In the U.K., as Seth Mandel  points out in Commentary magazine, UKIP (the U.K. Independence Party) has now taken the political low road where the right-of-center insurgent party has used shock videos exposing “Muslim slaughter” of animals to whip up an electorate in favor of a sweeping ban against the practice. Even UKIP politicians admit that their vote-driven position threatens to make U.K. Jews and kosher butchering into “collateral damage.” Such damage may be great in a country where anti-Semitic incidents are at record levels and the dangers of cross-English Channel contagion of Parisian Charlie Hebdo/Hyper Cacher butchery is great. 

It may not be politically correct to say so, but  studies show that Jewish standards for kosher slaughter of meat are generally more restrictive than Muslim standards for halal slaughter, and shochets also are generally better trained than their Muslim counterparts. 

A few years ago, then-president-elect of the British Veterinary Association John Blackwell, announced his desire to extend a new Danish law prohibiting kosher and halal slaughter to the U.K. because it causes pain to the animal for “five or six seconds. … They will feel the massive injury of the tissues of the neck. … They will perceive the aspiration of blood. They will breathe in before they lose consciousness.” There is no conclusive scientific evidence for his claims — unlike the conclusive historical evidence of the association of anti-ritual slaughter campaigns and anti-Semitism. The irony is that, at the same time Blackwell leveled his attack on shechitah and halal slaughtering, the U.K.’s Department for Environment, Food and Rural Affairs issued a cease-and-desist order against electronic stunning because of a controversy over the administration of high-voltage electricity. Evidence compiled by U.S. animal-rights activist Temple Grandin and others shows massive malpractice in slaughterhouses that fail to stun animals properly on the way to slaughter.
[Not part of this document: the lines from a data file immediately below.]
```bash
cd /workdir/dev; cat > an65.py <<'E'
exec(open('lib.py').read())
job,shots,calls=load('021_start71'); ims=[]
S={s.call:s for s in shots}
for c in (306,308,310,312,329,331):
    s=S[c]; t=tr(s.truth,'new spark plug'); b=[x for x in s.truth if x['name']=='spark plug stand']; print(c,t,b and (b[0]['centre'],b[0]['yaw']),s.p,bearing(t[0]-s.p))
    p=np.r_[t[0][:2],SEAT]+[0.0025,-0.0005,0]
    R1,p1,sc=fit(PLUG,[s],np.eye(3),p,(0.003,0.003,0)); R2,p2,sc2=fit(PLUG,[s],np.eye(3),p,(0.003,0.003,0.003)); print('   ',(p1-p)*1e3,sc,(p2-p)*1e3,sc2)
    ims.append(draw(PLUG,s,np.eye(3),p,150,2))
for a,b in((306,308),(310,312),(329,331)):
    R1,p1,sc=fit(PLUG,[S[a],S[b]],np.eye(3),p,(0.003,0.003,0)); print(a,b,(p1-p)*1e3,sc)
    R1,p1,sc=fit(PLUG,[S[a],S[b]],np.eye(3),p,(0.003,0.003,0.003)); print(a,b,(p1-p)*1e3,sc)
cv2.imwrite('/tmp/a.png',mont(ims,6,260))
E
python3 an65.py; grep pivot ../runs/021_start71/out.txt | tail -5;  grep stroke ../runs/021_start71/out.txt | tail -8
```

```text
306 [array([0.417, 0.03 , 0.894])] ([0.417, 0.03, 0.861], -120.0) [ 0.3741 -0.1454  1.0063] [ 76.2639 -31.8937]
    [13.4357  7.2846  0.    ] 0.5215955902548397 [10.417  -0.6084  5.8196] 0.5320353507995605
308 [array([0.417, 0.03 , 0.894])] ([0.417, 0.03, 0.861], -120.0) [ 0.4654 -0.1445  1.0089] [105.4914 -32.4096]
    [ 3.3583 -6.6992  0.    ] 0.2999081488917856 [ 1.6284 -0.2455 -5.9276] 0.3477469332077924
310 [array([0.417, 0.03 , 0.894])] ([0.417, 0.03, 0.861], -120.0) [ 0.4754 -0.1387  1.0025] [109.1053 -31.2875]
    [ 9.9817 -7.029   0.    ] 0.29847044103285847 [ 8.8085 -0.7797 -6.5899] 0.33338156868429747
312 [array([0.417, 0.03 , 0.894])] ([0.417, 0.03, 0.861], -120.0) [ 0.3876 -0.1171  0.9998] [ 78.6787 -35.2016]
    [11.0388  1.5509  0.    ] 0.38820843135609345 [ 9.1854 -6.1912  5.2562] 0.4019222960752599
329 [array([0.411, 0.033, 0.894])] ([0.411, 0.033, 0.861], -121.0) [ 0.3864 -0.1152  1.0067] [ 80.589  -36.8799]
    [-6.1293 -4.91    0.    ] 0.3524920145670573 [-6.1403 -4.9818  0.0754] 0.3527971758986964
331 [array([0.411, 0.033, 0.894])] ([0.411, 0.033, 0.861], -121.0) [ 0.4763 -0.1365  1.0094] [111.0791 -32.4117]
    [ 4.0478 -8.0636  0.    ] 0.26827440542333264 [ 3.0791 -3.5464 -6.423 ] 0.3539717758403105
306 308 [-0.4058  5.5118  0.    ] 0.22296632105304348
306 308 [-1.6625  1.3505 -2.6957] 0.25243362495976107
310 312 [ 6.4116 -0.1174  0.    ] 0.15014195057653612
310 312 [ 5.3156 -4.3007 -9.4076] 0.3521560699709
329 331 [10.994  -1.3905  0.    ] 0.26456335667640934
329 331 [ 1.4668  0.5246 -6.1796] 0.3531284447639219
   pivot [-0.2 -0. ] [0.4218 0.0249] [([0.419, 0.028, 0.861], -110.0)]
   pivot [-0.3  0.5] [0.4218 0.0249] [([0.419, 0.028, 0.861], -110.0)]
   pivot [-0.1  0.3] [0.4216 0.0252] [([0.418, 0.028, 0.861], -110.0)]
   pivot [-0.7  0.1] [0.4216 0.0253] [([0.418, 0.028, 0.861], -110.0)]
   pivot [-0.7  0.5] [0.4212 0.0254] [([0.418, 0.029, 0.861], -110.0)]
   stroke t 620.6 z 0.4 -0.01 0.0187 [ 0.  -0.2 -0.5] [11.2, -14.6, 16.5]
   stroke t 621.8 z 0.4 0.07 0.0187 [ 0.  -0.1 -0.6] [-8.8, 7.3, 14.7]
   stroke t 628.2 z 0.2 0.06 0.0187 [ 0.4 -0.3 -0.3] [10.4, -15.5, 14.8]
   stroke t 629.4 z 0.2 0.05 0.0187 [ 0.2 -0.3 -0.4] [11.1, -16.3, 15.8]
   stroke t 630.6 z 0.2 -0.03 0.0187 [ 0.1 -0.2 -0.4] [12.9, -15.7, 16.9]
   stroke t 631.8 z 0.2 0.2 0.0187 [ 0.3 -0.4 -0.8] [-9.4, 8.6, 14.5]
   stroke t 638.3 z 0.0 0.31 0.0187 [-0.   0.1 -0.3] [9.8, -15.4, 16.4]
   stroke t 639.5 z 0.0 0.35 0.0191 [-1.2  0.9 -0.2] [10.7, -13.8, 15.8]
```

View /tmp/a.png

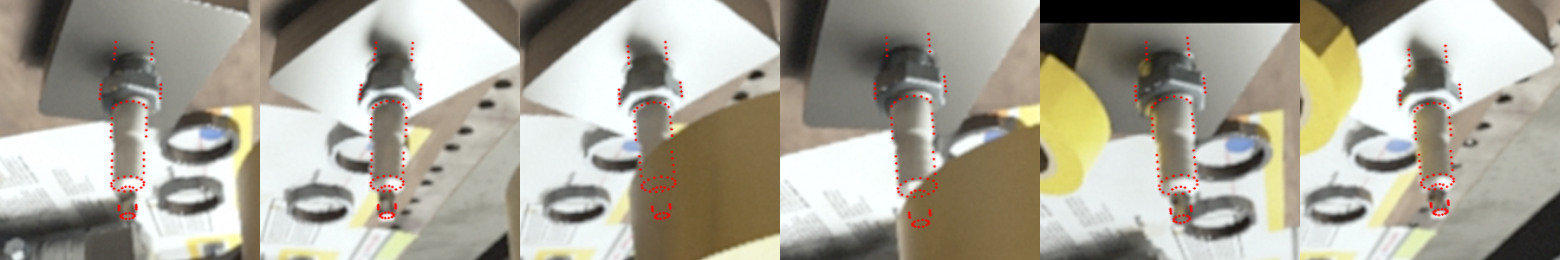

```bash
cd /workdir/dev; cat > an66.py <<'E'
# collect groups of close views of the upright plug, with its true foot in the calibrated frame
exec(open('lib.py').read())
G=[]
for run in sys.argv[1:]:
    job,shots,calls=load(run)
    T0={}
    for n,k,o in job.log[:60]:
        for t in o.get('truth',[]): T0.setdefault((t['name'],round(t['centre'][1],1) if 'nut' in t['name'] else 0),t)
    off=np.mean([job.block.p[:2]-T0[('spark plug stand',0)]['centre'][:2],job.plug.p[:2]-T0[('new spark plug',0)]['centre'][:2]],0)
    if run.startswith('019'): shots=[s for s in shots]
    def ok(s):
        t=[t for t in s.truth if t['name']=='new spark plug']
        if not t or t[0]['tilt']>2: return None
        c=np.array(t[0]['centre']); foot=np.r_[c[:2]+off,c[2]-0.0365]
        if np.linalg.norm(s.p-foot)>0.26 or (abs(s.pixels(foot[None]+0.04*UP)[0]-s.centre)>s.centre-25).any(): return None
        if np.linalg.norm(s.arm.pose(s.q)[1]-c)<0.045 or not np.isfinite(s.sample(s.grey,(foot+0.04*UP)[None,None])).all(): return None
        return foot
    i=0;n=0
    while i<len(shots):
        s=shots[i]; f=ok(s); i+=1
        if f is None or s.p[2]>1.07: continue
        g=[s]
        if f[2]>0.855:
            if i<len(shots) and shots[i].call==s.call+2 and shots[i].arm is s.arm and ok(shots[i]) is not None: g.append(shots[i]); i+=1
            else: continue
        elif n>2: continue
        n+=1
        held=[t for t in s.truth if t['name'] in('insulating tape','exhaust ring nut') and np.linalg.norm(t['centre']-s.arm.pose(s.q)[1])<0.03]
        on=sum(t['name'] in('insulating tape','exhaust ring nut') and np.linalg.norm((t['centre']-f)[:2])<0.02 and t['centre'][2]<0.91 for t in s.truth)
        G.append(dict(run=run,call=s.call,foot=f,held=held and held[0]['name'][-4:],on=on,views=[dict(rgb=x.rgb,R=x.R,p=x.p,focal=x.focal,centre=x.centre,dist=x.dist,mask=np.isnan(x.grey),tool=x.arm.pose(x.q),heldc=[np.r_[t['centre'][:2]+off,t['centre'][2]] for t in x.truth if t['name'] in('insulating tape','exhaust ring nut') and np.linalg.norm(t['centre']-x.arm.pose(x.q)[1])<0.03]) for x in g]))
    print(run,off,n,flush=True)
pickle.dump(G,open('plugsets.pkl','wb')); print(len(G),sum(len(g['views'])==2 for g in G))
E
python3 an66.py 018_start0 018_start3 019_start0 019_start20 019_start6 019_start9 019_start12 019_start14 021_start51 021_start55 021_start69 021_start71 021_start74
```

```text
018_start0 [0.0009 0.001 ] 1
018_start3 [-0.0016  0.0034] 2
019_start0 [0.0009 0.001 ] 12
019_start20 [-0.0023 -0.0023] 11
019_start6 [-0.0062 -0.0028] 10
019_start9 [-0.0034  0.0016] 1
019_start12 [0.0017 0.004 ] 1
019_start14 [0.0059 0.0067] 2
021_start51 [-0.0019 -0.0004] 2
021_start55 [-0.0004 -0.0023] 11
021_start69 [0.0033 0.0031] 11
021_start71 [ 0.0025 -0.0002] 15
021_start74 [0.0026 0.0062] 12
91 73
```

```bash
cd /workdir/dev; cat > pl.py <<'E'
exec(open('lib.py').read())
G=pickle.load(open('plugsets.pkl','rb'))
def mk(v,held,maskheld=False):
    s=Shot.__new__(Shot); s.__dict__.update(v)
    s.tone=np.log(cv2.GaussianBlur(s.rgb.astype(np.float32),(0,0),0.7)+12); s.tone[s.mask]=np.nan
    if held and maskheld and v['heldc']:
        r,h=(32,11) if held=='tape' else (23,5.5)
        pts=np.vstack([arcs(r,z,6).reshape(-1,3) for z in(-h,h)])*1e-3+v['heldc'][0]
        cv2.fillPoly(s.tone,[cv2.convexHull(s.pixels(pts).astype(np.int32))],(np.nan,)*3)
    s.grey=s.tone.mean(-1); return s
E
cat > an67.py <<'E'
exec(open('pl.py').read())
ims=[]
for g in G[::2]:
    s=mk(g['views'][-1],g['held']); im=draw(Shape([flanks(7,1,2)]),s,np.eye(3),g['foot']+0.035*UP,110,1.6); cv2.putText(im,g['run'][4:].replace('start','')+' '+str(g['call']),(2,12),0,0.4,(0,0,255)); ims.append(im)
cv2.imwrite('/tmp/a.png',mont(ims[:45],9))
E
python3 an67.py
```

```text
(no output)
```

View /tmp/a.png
Discrimination against Jews and Muslims can go both ways. A few years ago in London’s The Telegraph, a writer argued in favor of a British ban on halal slaughter by himself practicing bait-and-switch and using an accompanying photo showing two ultra-Orthodox Jews in a darkened, dirty Parisian abattoir. On the other hand, there has been no outrage over Palestinians slaughtering a sheep near a section of the controversial Israeli barrier, in the Shuafat refugee camp in the West Bank near Jerusalem, on the first day of the Muslim holiday of Eid al-Adha.

Recent scandals show that the kosher butchering industry does not always live up to its own high standards. This means that public scrutiny and intervention are sometimes necessary. It is also important to note that in high-profile cases, such as Agriprocessors in Iowa, the most well-documented abuses involve the working conditions of undocumented workers rather than the treatment of animals. In the American traditions of voluntarism and pluralism, the ideal solutions would be self-regulation and reform, though we have quite a way to go to fully achieve such reforms.  

There are times when worship of scientific progress can get in the way of common-sense accommodations of religion and minority rights. I favor the American tradition of erring on the side of minority rights. Otherwise, we open ourselves to many embarrassing anomalies. Should non-Jews (including many African- and Asian-Americans) who are lactose intolerant be prevented from relying on the safety of a kosher label? Or should multicultural experiments in kosher-halal dining facilities at universities be forced to close down? The burden is on those who demand that we break with centuries-old American as well as millennia-old Jewish traditions that have served, and continue to serve, many of our people well.

Harold Brackman is a historian and a consultant to the Simon Wiesenthal Center.